The leaking stopped in the laundry area as my landlady’s worker cleaned the rain gutters of debris (mostly leaves from the mango tree in front of the apartment). Hard to dry clothes and bed sheets still.

Because I’m too lazy still (Metro Manila is flooded!) to go to the hardware store to buy paint and a gas regulator for my LPG tank, I busied myself this morning with experimenting with my new Linux distro, Fedora.

It’s basically the same as Ubuntu but the command line on terminal is a bit different. Instead of using # apt-get, you use # dnf (formerly # yum). Therefore, I have to master some basic command lines because I find using command lines easier when tweaking and installing drivers and programs on Linux compared to GUIs.

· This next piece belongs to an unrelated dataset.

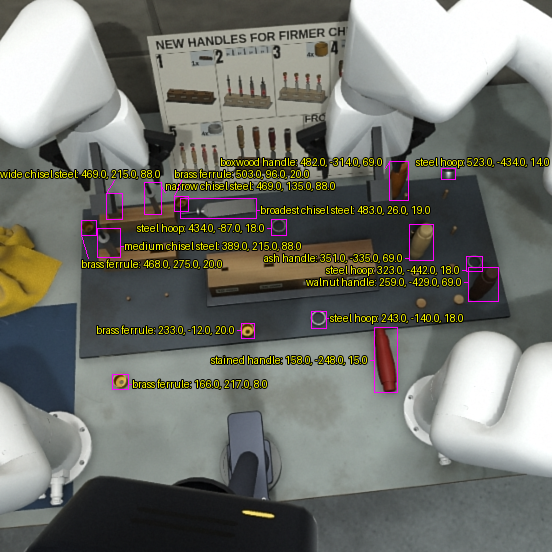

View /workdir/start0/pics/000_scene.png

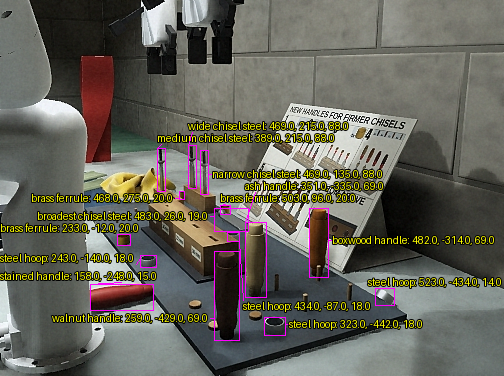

My girls are very comfortable using Linux, whatever distro, as I started them on this OS. That’s good since this means I don’t have to pay for expensive OS and hardware whenever Microsoft or Apple forces people to upgrade and find that their hardware cannot cope with the system requirements. And yes, I’m talking about Microsoft releasing Windows 11 this October and supporting Win 10 only until 2025. I just bought a new laptop, for crying out loud!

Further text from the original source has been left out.